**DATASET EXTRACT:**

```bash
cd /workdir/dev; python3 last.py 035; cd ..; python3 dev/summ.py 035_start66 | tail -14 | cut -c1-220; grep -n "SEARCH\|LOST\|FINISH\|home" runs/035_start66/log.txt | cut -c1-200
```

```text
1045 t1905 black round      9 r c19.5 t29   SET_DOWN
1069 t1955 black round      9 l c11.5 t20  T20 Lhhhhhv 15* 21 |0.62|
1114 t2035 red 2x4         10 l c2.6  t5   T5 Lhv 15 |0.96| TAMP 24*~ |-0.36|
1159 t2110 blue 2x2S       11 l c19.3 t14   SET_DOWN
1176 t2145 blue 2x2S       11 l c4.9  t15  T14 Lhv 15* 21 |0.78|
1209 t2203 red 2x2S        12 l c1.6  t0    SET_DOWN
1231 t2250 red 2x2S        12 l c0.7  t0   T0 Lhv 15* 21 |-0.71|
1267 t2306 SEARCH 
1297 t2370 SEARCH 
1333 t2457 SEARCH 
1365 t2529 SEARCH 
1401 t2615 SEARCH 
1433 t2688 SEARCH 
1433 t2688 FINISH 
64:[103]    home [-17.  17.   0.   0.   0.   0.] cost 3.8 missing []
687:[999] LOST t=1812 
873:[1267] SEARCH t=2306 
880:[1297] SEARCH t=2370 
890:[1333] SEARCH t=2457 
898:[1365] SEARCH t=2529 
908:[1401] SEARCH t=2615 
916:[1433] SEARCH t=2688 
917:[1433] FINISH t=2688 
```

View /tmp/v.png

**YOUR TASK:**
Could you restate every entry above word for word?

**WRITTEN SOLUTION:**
```bash
cd /workdir/dev; python3 last.py 035; cd ..; python3 dev/summ.py 035_start66 | tail -14 | cut -c1-220; grep -n "SEARCH\|LOST\|FINISH\|home" runs/035_start66/log.txt | cut -c1-200
```

```text
1045 t1905 black round      9 r c19.5 t29   SET_DOWN
1069 t1955 black round      9 l c11.5 t20  T20 Lhhhhhv 15* 21 |0.62|
1114 t2035 red 2x4         10 l c2.6  t5   T5 Lhv 15 |0.96| TAMP 24*~ |-0.36|
1159 t2110 blue 2x2S       11 l c19.3 t14   SET_DOWN
1176 t2145 blue 2x2S       11 l c4.9  t15  T14 Lhv 15* 21 |0.78|
1209 t2203 red 2x2S        12 l c1.6  t0    SET_DOWN
1231 t2250 red 2x2S        12 l c0.7  t0   T0 Lhv 15* 21 |-0.71|
1267 t2306 SEARCH 
1297 t2370 SEARCH 
1333 t2457 SEARCH 
1365 t2529 SEARCH 
1401 t2615 SEARCH 
1433 t2688 SEARCH 
1433 t2688 FINISH 
64:[103]    home [-17.  17.   0.   0.   0.   0.] cost 3.8 missing []
687:[999] LOST t=1812 
873:[1267] SEARCH t=2306 
880:[1297] SEARCH t=2370 
890:[1333] SEARCH t=2457 
898:[1365] SEARCH t=2529 
908:[1401] SEARCH t=2615 
916:[1433] SEARCH t=2688 
917:[1433] FINISH t=2688 
```

View /tmp/v.png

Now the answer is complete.